In contrast, the Egyptian Sphinx was largely viewed as benevolent and as a guardian.
The Greek Sphinx was also often depicted as a guardian, but a merciless one. Probably the most well-known Sphinx outside of the Egyptian statue, the Greek Sphinx was actually a single sphinx guarding the entrance of the city of Thebes. Considered a demon of doom and destruction, the Greek Sphinx had the head of a woman, the body of a lion, wings of an eagle and a serpent for a tail.
Discovery and Restoration
Restoration of the Great Sphinx was first commissioned in about 1400 BC by Thutmose IV. He ordered a team to dig out the buried front paws and then placed a slab of granite later called the Dream Stele. It is thought that Ramesses II may have ordered a second excavation during his time between 1279 and 1213 BC.
The first modern attempt at digging out the Sphinx came in 1817 AD. This dig completely uncovered the chest of the Sphinx. Between 1925 and 1936, the entire Sphinx was finally dug out. Engineers restored the Sphinx's head in 1931 upon orders from the Egyptian government.
Restoration of the Sphinx continues today, though some of the restoration masonry employed has done more harm than good. Deterioration of the layers on the Sphinx continues, especially on the chest area.

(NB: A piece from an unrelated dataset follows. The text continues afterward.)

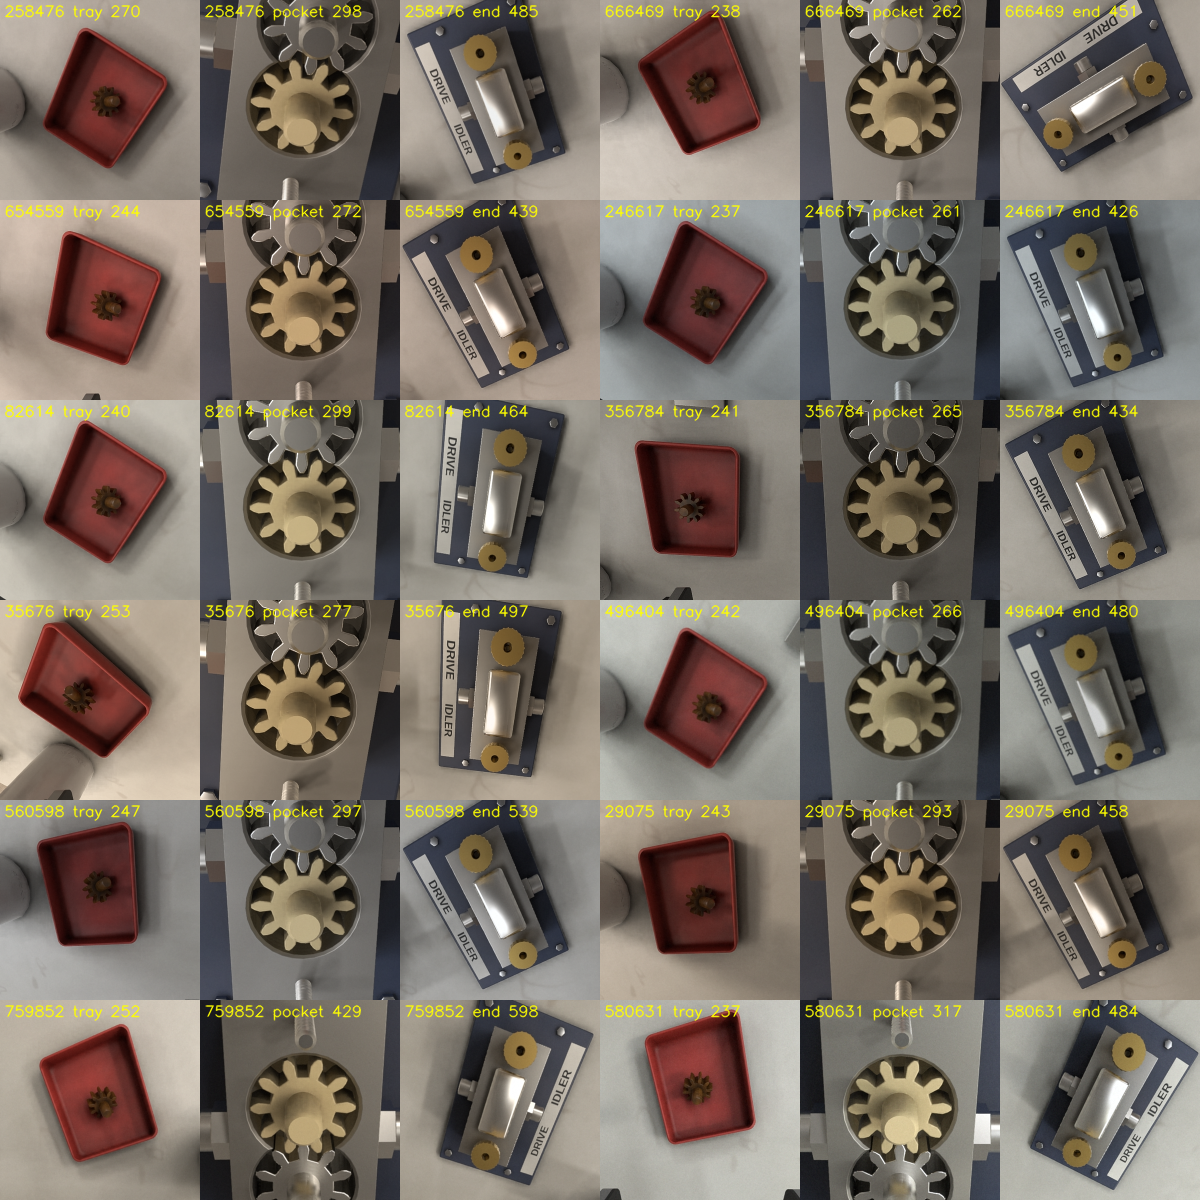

© superblinkymac - Restoration Works at the Great Sphinx
Quick Facts About the Great Sphinx of Giza
- The Great Sphinx is a massive stone carving of a mythological creature with the head of a man and body of a lion.
- The sculpture sits on the west bank of the Nile in a shallow depression as part of the Giza Necropolis area.
- The Sphinx bears no inscriptions as to who built it or when or why.
- The Sphinx is commonly thought to have been built around 2500 BC, but may be much older.
- Various attempts at restoration have been made, but the Sphinx continues to deteriorate naturally.